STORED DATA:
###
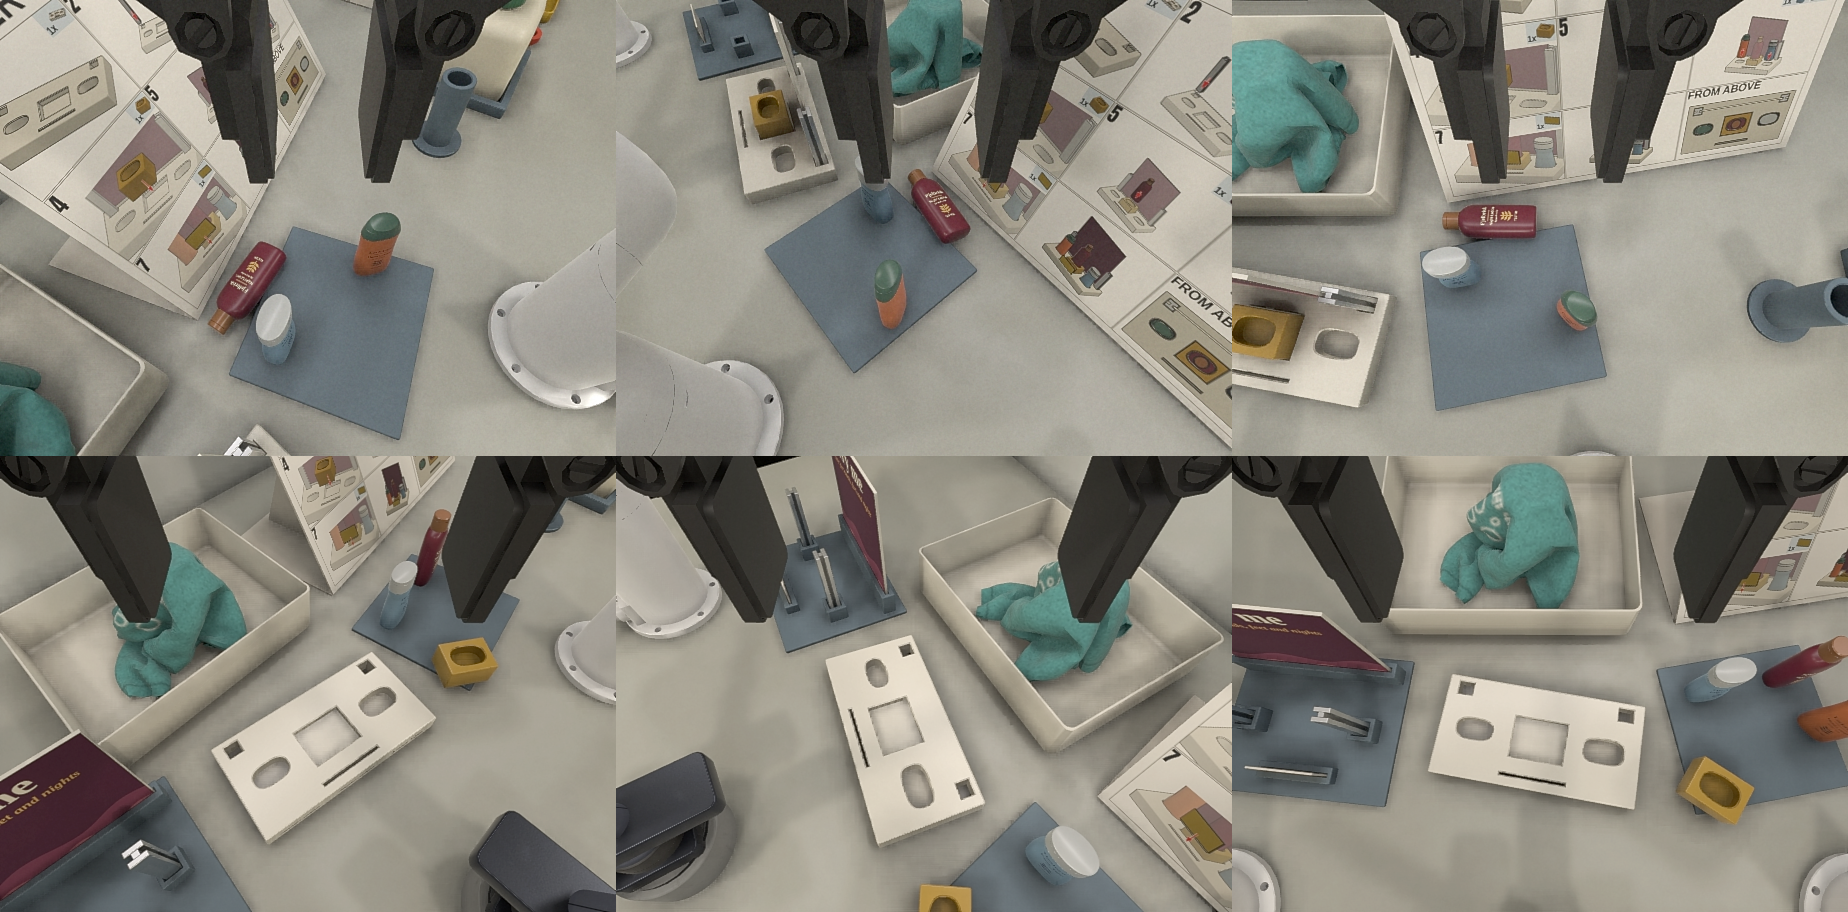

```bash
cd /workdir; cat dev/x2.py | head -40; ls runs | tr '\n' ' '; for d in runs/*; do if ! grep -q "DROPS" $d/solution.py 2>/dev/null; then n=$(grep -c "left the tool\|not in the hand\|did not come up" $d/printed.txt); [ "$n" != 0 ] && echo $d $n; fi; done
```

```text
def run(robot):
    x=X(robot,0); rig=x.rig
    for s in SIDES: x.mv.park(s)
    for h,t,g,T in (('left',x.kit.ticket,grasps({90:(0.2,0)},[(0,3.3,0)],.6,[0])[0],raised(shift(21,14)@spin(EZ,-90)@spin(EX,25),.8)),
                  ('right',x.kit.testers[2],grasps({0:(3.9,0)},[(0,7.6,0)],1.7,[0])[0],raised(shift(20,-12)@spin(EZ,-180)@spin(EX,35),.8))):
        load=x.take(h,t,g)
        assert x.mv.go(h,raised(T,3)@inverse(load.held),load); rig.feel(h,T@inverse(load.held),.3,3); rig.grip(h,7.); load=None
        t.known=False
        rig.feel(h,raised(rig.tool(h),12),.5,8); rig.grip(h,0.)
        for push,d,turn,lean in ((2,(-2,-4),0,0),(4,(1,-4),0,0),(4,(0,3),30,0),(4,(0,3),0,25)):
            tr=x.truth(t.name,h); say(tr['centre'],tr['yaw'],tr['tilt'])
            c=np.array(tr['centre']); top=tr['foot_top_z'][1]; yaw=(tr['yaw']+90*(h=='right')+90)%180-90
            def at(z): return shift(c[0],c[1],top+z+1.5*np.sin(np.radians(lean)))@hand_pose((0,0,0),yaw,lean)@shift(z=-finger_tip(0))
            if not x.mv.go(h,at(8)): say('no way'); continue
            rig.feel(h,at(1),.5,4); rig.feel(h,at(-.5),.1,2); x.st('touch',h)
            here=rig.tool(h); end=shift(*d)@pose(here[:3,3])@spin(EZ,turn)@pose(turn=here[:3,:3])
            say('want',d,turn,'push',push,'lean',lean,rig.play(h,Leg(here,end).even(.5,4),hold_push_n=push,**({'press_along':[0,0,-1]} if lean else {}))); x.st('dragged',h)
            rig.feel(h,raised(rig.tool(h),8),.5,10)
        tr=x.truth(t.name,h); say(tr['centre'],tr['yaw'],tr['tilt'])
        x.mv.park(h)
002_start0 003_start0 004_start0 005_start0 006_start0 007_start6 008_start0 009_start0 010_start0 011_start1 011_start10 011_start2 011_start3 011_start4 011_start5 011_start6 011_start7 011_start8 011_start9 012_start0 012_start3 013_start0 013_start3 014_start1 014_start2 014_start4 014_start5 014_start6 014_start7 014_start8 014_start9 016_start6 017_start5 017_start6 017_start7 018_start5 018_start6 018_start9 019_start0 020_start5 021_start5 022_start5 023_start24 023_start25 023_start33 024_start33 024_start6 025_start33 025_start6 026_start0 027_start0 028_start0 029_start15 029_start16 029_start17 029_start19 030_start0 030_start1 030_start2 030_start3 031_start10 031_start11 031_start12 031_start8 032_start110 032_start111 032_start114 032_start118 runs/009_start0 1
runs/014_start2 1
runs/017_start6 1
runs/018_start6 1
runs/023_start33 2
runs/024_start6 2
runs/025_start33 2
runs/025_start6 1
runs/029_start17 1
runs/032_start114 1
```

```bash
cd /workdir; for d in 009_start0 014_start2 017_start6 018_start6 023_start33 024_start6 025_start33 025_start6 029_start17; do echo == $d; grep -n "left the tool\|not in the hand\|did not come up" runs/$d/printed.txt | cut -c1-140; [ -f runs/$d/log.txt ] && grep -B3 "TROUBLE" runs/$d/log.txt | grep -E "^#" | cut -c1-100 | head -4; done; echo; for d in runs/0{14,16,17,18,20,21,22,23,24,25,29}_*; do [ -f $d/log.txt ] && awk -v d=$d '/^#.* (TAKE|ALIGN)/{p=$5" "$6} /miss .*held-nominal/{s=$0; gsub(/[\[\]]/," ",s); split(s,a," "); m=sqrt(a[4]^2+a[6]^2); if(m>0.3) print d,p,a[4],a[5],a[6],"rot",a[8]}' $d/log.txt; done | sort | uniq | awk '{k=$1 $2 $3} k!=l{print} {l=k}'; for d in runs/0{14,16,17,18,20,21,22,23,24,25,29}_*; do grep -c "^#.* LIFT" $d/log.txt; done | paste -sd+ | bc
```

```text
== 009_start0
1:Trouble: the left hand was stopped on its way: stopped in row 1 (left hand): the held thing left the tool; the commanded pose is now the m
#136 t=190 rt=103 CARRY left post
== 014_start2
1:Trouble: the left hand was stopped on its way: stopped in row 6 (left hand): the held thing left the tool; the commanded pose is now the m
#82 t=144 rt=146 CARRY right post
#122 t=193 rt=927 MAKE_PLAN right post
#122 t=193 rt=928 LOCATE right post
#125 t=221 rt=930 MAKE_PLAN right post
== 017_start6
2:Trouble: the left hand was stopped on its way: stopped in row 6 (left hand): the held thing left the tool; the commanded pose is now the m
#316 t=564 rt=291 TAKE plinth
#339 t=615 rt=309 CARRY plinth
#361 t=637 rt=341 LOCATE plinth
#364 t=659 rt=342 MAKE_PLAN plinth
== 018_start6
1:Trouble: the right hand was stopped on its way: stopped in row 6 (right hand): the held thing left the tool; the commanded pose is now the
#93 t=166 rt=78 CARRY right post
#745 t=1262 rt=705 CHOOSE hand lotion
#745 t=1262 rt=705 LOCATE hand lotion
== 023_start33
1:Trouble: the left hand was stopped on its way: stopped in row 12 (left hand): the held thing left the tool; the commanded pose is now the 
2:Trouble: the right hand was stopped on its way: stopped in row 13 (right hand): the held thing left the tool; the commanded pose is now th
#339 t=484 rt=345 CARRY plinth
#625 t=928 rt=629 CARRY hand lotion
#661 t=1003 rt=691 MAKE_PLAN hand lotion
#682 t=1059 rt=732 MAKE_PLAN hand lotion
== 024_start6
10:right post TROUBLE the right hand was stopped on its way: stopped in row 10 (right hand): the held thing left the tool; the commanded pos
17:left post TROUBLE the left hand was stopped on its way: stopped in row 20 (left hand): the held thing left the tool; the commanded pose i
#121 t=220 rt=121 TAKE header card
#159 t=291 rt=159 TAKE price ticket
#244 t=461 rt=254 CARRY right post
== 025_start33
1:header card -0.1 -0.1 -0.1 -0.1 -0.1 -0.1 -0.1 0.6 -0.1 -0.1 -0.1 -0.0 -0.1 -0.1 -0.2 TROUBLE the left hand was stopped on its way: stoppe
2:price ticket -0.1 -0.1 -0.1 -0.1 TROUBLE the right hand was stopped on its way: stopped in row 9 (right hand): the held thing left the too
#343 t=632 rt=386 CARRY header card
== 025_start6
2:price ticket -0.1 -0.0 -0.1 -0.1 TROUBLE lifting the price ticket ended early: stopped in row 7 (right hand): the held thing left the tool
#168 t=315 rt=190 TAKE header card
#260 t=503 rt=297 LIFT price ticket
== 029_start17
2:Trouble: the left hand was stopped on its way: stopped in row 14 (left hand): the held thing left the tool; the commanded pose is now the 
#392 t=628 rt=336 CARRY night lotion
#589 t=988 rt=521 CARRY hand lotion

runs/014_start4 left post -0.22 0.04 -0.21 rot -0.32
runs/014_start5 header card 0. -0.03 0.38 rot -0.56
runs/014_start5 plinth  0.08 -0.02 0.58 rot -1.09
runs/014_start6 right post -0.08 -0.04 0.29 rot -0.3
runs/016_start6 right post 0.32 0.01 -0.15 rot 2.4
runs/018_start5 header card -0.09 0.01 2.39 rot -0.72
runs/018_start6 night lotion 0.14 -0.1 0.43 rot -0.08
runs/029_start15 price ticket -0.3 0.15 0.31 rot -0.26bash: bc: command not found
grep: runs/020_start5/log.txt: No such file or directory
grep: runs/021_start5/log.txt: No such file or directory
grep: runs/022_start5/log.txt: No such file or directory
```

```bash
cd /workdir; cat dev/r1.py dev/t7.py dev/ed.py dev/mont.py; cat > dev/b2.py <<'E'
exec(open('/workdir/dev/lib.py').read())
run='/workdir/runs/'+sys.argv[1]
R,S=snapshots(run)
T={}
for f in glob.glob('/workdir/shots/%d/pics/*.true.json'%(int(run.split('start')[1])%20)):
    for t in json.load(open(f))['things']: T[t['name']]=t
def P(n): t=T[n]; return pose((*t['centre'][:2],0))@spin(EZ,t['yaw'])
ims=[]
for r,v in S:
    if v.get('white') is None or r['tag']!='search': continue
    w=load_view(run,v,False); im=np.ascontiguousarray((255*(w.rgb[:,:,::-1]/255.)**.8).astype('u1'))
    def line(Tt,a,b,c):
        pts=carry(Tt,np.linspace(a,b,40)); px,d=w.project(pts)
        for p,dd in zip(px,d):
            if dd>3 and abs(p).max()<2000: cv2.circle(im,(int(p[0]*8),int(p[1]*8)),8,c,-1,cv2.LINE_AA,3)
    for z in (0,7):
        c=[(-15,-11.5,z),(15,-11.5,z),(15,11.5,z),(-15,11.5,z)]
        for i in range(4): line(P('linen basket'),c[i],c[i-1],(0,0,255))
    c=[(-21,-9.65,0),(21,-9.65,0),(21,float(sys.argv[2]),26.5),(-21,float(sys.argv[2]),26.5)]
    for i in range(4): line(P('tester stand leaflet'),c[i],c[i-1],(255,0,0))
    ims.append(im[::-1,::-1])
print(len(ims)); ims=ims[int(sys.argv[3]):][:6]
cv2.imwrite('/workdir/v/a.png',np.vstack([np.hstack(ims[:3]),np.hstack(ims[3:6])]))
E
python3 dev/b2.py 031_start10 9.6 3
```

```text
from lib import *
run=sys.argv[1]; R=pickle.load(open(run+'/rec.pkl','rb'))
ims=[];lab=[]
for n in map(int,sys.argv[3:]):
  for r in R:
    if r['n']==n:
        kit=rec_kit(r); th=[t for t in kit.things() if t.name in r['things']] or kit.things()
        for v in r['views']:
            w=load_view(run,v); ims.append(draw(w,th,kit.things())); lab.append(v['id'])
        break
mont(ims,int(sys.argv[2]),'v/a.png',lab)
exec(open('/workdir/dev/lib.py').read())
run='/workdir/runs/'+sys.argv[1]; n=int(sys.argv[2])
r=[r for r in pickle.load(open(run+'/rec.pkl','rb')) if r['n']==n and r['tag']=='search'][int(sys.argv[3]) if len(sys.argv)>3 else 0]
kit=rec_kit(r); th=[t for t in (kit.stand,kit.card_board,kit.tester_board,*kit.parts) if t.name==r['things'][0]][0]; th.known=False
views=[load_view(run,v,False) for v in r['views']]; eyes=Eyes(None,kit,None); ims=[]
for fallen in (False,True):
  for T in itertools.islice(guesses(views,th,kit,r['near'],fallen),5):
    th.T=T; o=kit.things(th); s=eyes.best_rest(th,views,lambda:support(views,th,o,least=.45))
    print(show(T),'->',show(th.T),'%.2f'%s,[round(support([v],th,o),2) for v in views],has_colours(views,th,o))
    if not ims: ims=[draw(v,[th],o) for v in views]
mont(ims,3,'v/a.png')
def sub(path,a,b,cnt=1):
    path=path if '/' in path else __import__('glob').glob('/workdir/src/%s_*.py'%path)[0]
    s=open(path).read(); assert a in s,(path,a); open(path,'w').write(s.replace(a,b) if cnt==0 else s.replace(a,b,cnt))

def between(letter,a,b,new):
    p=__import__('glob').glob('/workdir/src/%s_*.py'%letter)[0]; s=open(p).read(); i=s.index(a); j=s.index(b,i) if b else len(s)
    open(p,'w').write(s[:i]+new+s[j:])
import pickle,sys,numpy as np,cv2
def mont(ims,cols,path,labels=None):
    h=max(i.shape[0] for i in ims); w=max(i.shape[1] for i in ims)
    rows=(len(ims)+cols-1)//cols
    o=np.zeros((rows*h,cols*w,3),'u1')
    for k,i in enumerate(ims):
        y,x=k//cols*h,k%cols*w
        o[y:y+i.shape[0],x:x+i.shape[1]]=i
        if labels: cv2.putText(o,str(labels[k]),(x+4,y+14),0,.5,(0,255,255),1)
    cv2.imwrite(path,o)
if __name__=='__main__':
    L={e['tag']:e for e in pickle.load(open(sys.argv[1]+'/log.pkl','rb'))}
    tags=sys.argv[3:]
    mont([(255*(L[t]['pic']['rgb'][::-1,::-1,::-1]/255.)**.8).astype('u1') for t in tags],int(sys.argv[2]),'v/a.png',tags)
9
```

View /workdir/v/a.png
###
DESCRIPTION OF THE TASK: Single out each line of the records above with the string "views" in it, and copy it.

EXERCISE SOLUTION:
        for v in r['views']:
views=[load_view(run,v,False) for v in r['views']]; eyes=Eyes(None,kit,None); ims=[]
  for T in itertools.islice(guesses(views,th,kit,r['near'],fallen),5):
    th.T=T; o=kit.things(th); s=eyes.best_rest(th,views,lambda:support(views,th,o,least=.45))
    print(show(T),'->',show(th.T),'%.2f'%s,[round(support([v],th,o),2) for v in views],has_colours(views,th,o))
    if not ims: ims=[draw(v,[th],o) for v in views]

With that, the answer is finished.